Заново проживая это, я снова не могу остановить смерть Таи, как я не могла сделать это в первый раз. Мы могли попытаться перевезти её в страну, где заместительная терапия доступна для пациентов с туберкулезом, и где она бы не умерла от полностью излечимой болезни в возрасте 36 лет, оставив 12-летнего сына. Но в нашем регионе не так много мест, где такое возможно, и, кроме того, мы, как всегда, слишком долго ждём, прежде чем начать действовать. Рассчитываем на других, на чудо, и до последнего момента не верим в то, что наши друзья могут умереть… пока это не случается. И каждый раз, когда это происходит, мы понимаем, что что-то можно было сделать иначе, быстрее, более эффективно. Но мы не можем обратить время вспять…»

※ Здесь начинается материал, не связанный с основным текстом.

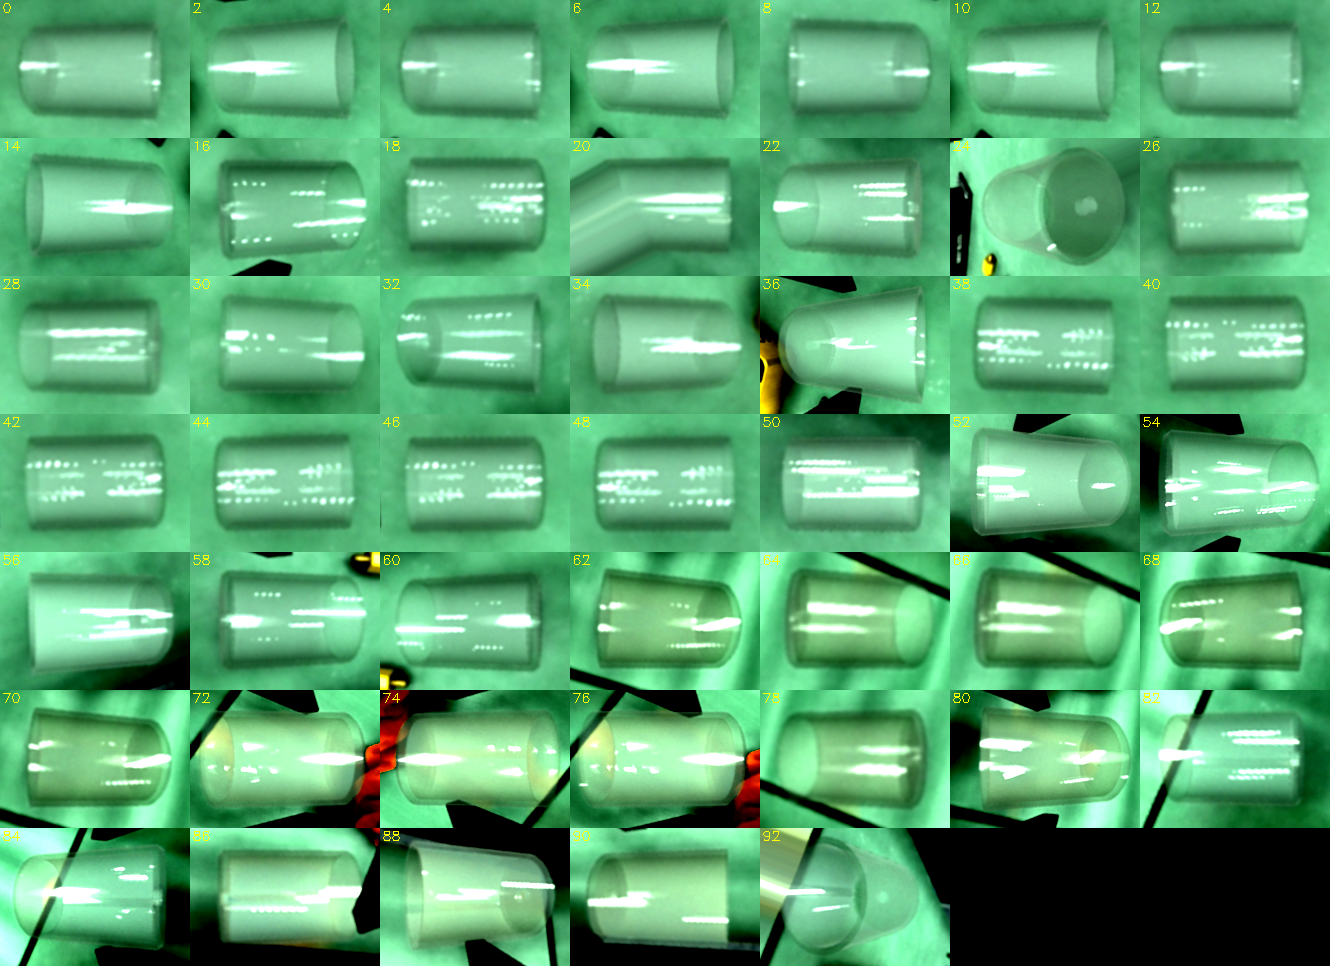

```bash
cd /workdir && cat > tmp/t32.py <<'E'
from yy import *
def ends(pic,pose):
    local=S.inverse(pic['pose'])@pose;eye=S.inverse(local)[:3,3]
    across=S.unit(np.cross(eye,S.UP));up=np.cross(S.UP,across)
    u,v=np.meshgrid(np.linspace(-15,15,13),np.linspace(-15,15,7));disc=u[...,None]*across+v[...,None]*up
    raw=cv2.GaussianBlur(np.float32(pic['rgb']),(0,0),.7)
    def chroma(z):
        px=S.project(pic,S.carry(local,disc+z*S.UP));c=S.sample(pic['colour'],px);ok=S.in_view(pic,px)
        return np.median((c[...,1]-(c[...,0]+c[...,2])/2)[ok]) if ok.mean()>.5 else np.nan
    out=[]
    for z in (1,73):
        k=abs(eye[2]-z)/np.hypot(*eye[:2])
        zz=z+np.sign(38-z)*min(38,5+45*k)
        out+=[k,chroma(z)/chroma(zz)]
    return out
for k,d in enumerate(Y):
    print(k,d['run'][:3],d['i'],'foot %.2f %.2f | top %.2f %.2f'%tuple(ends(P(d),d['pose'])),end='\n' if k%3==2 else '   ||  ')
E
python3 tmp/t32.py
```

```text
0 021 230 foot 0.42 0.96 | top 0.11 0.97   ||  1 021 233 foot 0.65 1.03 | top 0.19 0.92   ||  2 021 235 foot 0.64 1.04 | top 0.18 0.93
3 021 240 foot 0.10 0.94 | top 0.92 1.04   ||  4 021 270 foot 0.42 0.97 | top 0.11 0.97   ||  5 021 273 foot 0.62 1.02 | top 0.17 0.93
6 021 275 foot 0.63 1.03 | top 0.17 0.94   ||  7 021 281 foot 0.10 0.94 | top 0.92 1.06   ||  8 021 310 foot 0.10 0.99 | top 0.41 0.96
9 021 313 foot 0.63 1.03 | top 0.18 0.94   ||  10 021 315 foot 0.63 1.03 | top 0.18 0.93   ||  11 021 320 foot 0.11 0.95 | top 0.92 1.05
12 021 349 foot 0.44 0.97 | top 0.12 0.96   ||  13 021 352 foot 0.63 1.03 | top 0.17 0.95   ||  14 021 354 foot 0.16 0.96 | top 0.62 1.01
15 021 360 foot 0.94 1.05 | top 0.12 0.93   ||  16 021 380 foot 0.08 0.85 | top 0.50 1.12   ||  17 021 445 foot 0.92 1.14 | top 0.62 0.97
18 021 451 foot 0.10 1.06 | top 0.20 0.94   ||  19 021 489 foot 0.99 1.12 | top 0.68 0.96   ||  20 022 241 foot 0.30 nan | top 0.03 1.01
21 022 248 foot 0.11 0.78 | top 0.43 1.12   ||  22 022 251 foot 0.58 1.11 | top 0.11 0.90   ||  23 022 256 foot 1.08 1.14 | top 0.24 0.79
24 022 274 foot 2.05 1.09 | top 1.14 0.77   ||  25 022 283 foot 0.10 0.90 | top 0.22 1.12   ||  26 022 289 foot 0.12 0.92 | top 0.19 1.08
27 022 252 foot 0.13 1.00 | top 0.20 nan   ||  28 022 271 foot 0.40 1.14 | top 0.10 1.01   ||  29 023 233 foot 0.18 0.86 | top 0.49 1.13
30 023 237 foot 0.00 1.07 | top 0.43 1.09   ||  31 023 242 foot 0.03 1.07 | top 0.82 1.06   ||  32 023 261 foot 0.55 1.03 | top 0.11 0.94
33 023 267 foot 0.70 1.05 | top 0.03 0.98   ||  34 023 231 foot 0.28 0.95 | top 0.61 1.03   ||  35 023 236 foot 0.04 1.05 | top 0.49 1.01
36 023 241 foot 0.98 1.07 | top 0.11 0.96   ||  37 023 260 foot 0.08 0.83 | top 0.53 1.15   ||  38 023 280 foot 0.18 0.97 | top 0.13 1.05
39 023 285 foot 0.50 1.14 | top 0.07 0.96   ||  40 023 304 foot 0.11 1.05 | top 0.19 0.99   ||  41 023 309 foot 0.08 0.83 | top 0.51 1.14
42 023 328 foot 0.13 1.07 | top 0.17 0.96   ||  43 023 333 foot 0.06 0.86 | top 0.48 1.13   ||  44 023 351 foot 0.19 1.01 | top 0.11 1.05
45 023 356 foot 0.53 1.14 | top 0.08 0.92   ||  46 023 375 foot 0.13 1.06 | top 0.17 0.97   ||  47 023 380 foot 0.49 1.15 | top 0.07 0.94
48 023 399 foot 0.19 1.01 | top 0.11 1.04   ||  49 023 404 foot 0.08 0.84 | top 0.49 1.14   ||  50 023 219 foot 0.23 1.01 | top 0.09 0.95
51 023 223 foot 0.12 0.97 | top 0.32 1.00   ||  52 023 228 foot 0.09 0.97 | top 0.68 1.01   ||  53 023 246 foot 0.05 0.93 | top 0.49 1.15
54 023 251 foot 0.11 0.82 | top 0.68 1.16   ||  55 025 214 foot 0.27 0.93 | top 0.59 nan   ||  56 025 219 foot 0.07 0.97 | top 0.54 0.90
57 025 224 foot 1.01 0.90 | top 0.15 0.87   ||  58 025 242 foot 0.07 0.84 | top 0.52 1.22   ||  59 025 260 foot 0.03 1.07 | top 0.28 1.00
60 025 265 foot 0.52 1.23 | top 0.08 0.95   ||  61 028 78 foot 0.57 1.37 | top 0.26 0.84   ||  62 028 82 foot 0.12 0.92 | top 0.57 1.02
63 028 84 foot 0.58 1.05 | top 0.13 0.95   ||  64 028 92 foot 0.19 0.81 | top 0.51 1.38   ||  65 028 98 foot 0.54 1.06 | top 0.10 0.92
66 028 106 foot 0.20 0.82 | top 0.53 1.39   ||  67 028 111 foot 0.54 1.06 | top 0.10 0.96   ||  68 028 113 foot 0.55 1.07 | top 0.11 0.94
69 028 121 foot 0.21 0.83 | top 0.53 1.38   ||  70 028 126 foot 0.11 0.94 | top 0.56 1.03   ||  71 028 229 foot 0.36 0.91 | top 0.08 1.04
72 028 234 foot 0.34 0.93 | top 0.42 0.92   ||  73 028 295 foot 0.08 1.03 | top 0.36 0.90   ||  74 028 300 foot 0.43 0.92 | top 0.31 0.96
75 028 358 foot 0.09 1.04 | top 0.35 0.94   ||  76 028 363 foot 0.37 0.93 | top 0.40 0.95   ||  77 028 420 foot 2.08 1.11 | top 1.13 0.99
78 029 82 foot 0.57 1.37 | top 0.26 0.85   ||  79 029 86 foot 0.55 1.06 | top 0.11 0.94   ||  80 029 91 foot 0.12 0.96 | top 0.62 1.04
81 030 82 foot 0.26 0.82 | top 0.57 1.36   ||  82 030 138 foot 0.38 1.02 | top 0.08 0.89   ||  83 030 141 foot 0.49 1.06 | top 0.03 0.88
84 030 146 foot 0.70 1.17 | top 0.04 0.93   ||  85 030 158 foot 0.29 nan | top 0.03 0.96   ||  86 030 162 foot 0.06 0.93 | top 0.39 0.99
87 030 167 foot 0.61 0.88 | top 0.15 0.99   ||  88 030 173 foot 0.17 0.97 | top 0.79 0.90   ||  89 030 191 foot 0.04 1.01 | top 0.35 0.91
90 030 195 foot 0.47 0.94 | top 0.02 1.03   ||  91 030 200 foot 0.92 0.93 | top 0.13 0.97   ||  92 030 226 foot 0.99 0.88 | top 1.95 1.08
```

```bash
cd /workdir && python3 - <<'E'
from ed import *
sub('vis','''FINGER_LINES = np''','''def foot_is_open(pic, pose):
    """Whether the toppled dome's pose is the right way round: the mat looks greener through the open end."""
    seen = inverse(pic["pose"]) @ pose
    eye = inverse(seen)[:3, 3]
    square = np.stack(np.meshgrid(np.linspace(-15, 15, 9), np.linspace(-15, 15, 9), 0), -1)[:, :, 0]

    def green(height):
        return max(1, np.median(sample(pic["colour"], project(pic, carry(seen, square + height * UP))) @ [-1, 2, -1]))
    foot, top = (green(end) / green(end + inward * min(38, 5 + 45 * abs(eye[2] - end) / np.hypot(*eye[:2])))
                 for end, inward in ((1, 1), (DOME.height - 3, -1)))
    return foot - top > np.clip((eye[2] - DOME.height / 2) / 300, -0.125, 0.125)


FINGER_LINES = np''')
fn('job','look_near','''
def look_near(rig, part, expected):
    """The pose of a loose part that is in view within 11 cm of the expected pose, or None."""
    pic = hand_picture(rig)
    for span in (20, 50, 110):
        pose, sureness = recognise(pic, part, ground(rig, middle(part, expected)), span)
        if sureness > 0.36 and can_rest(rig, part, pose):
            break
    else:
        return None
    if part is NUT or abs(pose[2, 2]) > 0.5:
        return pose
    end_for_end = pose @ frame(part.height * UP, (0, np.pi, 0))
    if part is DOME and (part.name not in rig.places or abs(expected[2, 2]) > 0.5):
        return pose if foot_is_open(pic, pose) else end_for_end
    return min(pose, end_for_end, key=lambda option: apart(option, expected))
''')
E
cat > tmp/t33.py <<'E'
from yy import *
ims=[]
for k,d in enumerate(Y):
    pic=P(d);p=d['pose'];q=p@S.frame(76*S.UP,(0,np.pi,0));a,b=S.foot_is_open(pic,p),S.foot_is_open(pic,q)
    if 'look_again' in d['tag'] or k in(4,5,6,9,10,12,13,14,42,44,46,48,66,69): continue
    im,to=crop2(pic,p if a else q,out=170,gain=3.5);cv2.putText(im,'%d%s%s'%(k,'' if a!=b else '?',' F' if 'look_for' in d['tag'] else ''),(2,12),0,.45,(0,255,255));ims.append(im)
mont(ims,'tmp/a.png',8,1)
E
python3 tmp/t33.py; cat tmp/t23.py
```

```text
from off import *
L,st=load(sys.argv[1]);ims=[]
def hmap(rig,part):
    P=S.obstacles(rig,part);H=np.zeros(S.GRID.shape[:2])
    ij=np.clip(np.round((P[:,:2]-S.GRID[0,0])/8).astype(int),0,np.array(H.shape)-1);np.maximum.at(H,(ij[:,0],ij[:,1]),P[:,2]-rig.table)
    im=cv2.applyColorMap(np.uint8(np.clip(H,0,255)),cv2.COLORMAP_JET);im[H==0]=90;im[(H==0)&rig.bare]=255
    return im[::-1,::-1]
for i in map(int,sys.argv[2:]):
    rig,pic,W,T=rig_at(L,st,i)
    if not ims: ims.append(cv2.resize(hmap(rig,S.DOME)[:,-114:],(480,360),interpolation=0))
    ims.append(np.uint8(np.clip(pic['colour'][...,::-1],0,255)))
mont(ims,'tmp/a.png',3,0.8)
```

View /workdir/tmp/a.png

От автора: После смерти Таи я прошла обучение, и, оставшись санитаркой, стала работать в отделении для ЛЖВ ещё и «равным» консультантом, а также кейс-менеджером, делясь с больными собственным опытом лечения, и помогая им в решении проблем. Любить, помнить, сохранить память, чтобы не забыли другие… Каждый понимает это по-своему, кто-то плачет, кто-то ходит в церковь, кто-то носит цветы на могилу, а кто- то действует, не говоря лишних слов. Мне по душе, когда любовь, дружба, память находят воплощение не только в словах, но и в делах. Уже два года подряд, в мае, на Акции, приуроченной к Всемирному Дню памяти умерших от СПИДа, фотография Таи украшает стенд памяти, посвящённый нашим умершим калининградским ВИЧ-активистам, и оформляется квилт с её именем… Очень хочется, чтобы после ухода нас, активистов дней сегодняшних, остались если не Хранители радуги, то хотя бы хранители памяти…
..Возвращаются все, кроме лучших друзей, кроме самых любимых и преданных женщин! Возвращаются все, кроме тех, кто нужней – я не верю судьбе, а себе ещё меньше…
[1] Большое спасибо организации Хьюман Райтс Вотч за предоставление интервью Таи.